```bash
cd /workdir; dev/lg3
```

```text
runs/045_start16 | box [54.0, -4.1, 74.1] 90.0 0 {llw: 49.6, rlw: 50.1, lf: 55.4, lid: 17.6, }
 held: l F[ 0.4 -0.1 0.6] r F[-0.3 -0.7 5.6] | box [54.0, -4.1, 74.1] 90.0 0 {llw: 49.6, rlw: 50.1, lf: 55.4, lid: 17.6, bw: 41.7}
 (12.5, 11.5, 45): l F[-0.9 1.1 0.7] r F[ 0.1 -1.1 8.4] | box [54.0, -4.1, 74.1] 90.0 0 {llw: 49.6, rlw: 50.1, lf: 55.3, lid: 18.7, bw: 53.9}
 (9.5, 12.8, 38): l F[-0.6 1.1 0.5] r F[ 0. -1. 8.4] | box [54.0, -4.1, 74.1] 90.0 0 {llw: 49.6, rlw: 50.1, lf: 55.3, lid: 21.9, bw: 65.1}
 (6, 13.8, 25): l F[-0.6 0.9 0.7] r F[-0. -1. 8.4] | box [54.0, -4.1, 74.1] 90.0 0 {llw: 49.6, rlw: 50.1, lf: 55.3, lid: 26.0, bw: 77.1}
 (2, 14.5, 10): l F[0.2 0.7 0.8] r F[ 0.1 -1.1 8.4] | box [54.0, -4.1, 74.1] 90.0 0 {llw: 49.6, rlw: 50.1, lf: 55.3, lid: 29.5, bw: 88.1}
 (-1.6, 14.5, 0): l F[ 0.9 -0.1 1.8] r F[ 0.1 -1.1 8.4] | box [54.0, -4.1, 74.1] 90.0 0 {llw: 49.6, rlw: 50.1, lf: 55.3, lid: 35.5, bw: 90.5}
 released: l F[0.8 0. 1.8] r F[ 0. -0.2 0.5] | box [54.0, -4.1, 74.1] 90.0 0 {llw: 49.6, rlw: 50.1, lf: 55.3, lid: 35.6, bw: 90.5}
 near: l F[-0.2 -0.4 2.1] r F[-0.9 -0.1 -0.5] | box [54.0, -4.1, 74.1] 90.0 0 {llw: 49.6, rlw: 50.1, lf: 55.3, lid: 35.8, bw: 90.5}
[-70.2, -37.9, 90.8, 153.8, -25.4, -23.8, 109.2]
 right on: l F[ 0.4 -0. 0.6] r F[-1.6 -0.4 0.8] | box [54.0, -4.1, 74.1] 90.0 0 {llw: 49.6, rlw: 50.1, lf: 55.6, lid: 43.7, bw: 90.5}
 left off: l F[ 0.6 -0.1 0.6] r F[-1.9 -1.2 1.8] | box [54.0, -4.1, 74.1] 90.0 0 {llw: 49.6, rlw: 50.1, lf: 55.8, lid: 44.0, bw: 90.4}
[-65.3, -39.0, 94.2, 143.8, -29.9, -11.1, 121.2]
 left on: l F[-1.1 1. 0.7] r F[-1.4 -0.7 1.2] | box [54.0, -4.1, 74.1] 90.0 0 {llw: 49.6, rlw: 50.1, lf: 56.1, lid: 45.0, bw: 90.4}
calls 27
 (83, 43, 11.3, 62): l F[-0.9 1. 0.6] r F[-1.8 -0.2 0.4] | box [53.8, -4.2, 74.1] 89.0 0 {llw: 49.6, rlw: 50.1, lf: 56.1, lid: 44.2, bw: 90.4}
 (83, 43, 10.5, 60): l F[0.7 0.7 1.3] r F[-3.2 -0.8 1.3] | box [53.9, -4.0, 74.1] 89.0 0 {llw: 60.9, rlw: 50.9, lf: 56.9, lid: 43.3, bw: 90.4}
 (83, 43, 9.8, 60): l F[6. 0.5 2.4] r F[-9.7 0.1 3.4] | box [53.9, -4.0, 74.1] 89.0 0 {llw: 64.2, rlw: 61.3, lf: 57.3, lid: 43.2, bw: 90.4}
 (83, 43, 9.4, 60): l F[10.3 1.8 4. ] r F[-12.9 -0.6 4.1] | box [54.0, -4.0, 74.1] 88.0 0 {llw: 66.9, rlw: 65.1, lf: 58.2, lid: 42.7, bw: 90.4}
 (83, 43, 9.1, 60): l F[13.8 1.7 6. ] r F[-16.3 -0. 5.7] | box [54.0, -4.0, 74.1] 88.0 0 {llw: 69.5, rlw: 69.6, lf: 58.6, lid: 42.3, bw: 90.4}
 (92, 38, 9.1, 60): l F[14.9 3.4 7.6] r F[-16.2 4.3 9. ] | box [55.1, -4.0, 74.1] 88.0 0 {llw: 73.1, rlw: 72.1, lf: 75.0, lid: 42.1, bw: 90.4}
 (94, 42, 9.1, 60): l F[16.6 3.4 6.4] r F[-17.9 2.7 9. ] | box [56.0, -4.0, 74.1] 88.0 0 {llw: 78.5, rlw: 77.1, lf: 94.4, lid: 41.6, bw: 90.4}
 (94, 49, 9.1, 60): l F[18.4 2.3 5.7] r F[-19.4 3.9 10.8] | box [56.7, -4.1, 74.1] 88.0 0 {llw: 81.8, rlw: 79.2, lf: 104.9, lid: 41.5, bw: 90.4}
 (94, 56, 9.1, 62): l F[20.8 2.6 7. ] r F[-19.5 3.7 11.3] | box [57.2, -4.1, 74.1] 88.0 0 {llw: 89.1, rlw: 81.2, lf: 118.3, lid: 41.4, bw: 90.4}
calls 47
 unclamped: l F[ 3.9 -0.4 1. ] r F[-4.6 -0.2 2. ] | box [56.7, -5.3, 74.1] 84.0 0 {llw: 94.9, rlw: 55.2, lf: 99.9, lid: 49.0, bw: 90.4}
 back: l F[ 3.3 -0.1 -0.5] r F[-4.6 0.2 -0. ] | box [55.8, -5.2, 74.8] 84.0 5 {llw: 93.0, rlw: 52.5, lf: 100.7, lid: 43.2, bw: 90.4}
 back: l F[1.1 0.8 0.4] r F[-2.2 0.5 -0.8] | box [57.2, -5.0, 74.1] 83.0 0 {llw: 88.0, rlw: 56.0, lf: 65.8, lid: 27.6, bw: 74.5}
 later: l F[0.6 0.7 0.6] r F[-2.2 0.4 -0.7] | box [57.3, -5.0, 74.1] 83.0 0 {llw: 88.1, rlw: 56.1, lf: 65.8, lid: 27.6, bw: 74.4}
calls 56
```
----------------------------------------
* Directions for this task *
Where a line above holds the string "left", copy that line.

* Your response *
 left off: l F[ 0.6 -0.1 0.6] r F[-1.9 -1.2 1.8] | box [54.0, -4.1, 74.1] 90.0 0 {llw: 49.6, rlw: 50.1, lf: 55.8, lid: 44.0, bw: 90.4}
 left on: l F[-1.1 1. 0.7] r F[-1.4 -0.7 1.2] | box [54.0, -4.1, 74.1] 90.0 0 {llw: 49.6, rlw: 50.1, lf: 56.1, lid: 45.0, bw: 90.4}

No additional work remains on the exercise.